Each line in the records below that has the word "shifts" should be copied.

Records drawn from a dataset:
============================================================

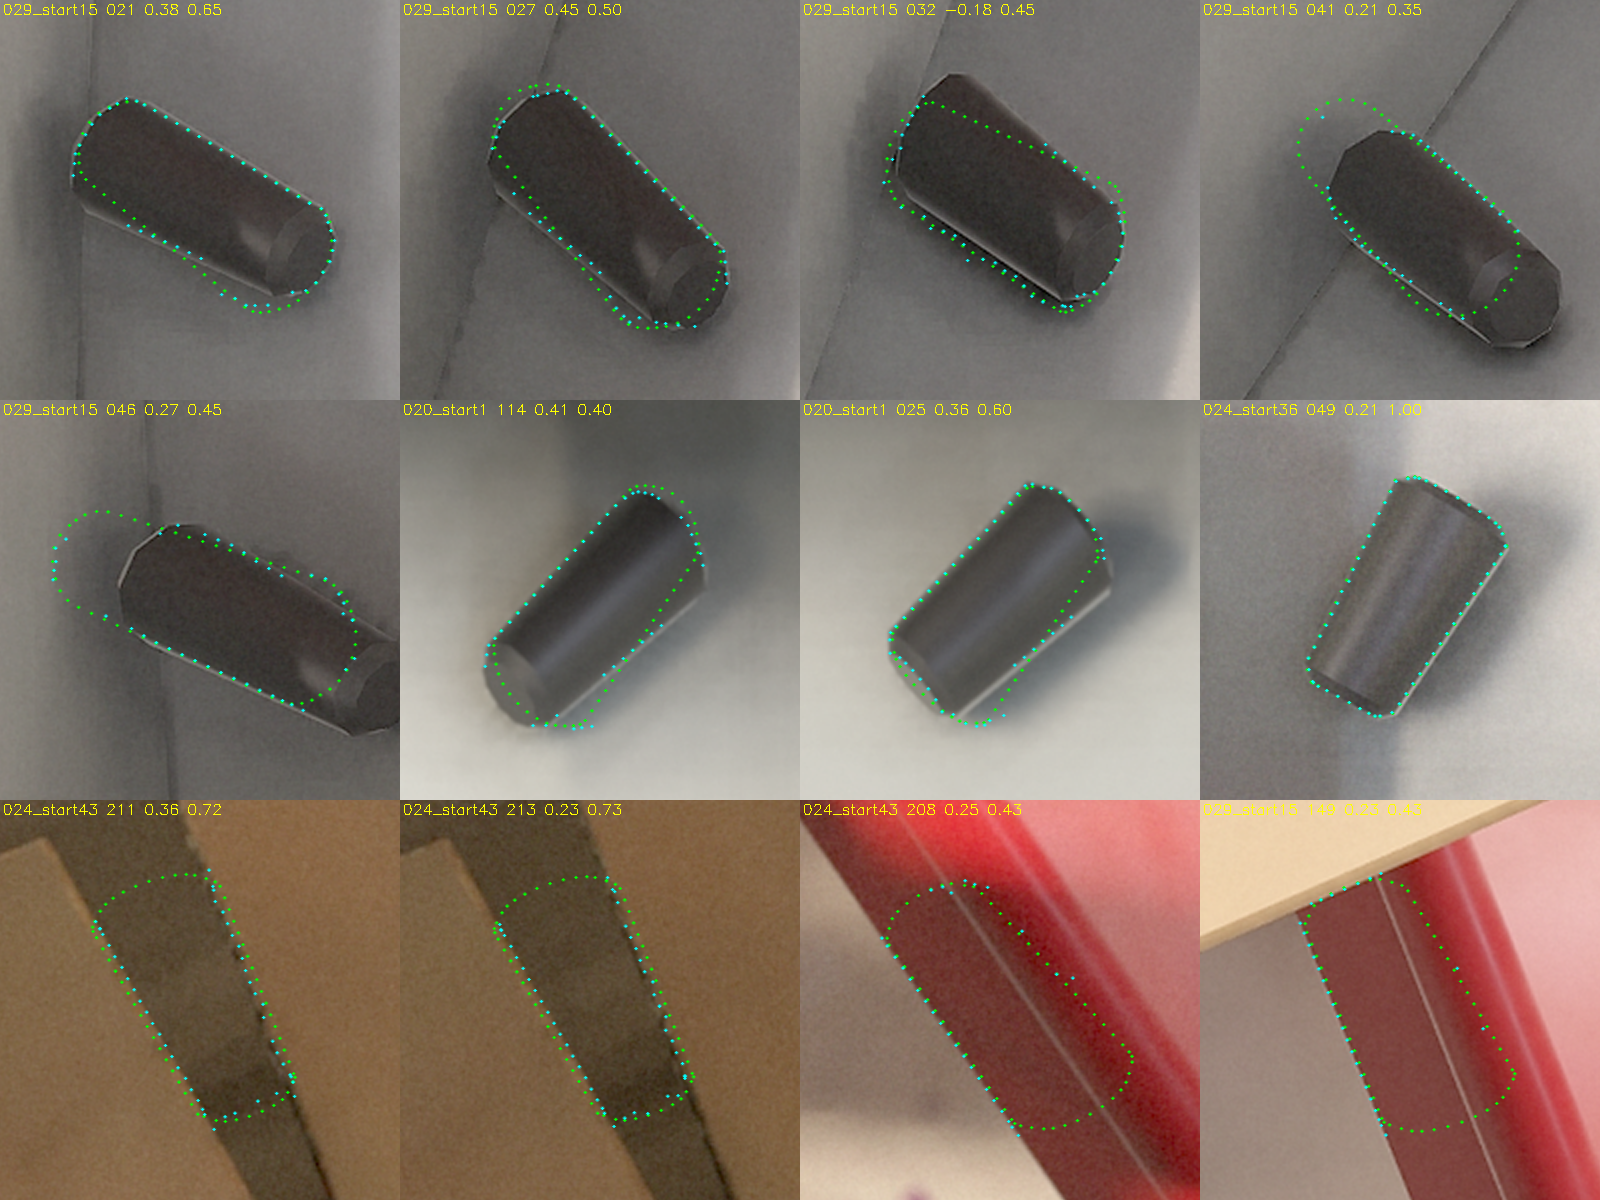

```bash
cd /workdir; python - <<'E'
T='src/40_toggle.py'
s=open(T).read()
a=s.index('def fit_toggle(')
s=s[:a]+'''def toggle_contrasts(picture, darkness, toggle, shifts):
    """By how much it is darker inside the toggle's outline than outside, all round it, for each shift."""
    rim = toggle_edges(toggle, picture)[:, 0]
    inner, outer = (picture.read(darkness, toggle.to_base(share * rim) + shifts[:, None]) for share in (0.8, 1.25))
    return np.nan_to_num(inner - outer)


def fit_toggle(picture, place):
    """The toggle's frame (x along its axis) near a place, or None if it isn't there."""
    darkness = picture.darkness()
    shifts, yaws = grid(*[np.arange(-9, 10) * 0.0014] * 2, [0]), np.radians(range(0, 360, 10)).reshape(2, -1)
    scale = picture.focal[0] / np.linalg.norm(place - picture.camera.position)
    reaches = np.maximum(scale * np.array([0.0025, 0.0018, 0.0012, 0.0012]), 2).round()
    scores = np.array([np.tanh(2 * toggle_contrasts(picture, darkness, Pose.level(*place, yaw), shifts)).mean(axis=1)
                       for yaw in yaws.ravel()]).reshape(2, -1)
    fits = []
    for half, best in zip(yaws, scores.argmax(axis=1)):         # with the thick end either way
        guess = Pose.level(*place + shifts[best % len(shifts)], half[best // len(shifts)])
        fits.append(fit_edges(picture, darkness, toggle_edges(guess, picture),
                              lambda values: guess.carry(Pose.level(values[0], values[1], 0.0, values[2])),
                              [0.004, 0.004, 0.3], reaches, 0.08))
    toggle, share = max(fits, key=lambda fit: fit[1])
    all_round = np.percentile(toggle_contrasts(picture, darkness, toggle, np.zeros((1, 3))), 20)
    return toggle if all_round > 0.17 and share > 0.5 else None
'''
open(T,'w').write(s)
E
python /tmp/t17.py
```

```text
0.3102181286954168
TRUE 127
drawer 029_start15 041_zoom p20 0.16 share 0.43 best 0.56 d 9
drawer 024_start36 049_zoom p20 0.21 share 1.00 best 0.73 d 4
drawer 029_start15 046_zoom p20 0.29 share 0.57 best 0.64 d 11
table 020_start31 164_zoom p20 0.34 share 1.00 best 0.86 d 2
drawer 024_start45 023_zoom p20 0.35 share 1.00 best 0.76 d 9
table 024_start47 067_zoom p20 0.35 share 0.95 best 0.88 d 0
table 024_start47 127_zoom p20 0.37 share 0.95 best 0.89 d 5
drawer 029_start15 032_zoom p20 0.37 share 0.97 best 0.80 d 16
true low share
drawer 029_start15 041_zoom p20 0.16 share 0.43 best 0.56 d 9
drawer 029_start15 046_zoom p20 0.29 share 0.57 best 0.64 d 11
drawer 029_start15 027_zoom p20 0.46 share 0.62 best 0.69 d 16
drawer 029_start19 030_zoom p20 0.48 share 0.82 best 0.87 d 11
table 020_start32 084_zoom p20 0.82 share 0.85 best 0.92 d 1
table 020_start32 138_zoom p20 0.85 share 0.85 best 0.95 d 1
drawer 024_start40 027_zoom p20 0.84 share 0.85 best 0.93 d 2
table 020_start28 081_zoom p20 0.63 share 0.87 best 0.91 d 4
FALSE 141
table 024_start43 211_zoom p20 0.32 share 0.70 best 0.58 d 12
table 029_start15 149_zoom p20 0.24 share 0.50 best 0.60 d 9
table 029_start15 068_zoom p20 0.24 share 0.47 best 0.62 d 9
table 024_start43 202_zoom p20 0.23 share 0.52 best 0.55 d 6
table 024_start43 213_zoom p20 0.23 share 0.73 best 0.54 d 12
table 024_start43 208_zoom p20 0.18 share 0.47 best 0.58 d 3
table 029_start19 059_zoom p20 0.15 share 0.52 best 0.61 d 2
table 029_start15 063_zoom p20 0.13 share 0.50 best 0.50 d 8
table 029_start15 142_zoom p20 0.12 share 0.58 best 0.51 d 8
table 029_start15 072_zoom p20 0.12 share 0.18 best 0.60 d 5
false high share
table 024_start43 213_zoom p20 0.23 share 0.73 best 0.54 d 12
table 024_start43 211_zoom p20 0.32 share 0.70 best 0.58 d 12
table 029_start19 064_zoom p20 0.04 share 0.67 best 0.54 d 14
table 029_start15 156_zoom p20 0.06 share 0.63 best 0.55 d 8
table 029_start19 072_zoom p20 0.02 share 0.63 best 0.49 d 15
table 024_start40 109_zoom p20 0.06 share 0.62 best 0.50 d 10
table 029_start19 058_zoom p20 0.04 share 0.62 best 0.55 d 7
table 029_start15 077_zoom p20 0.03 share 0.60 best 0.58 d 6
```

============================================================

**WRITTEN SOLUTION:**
s=s[:a]+'''def toggle_contrasts(picture, darkness, toggle, shifts):
    inner, outer = (picture.read(darkness, toggle.to_base(share * rim) + shifts[:, None]) for share in (0.8, 1.25))
    shifts, yaws = grid(*[np.arange(-9, 10) * 0.0014] * 2, [0]), np.radians(range(0, 360, 10)).reshape(2, -1)
    scores = np.array([np.tanh(2 * toggle_contrasts(picture, darkness, Pose.level(*place, yaw), shifts)).mean(axis=1)
        guess = Pose.level(*place + shifts[best % len(shifts)], half[best // len(shifts)])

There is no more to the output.